Village in the East Riding of Yorkshire, England

Aike (/jæk/) is a hamlet and former civil parish, now in the parish of Lockington, in the East Riding of Yorkshire, England. The hamlet is centred around a single developed street, which lies to the east of the Yorkshire Wolds. Aike is approximately 4 mi north of Beverley and approximately 0.4 mi from the west bank of the River Hull. It is approached by a 2.5 mi lane which is a no-through road that does not continue beyond the village, although a farm track continues as far as a bridge across the Beverley and Barmston Drain. In 1931 the parish had a population of 48.

==History and toponymy==
Toponymy

The village name means "oak". In the local dialect, the name was not rounded to be recorded as oak or oake unlike equivalents — it remained the Old English āc. The name is sometimes pronounced "Yack".

Civil and ecclesiastical parish of the hamlet

Aike was formerly a township in the parishes of Lockington and St. John Beverley, from 1866 Aike was a civil parish in its own right, on 1 April 1935 the parish was abolished and merged with Lockington. Lockington is the ecclesiastical parish of Lockington and Aike anyway because of St Mary's Church in Lockington, which lies 1.5 mi further west of the hamlet. In traditional definitions and histories of the county, Aike is a hamlet falling short of a chapelry as it has never had a Church of England chapel/church; however the term hamlet is becoming defunct.

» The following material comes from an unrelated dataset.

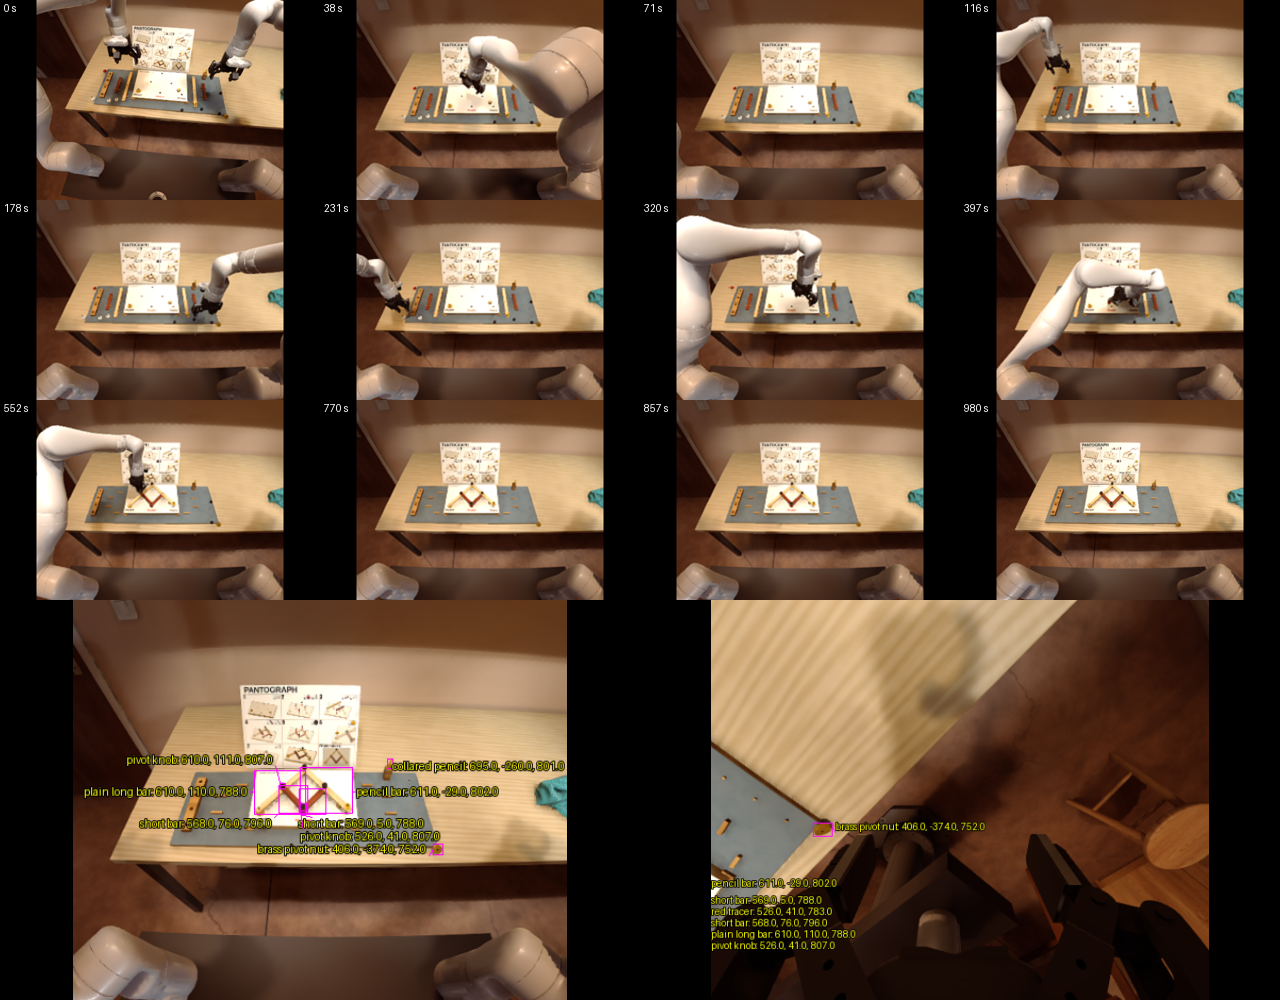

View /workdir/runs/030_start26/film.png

Former status as an island

The land around Aike is too low-lying to drain into the nearby River Hull. Before construction began on the Beverley and Barmston Drain in 1798, Aike's cluster of central houses were on a small island.

==Economy and landmarks==

Aike Grange Stud is a dressage park, and hosts regional competitions. Eighteenth-century "Sunnyside" or "Sunnyside cottage" is a brick-built, colour-washed house with a pantile roof and sash windows, designated the area's sole grade II listed building. It was listed in 1987.

==Notable people==

The Olympic bronze medal-winning dressage rider Charlotte Fry grew up in Aike.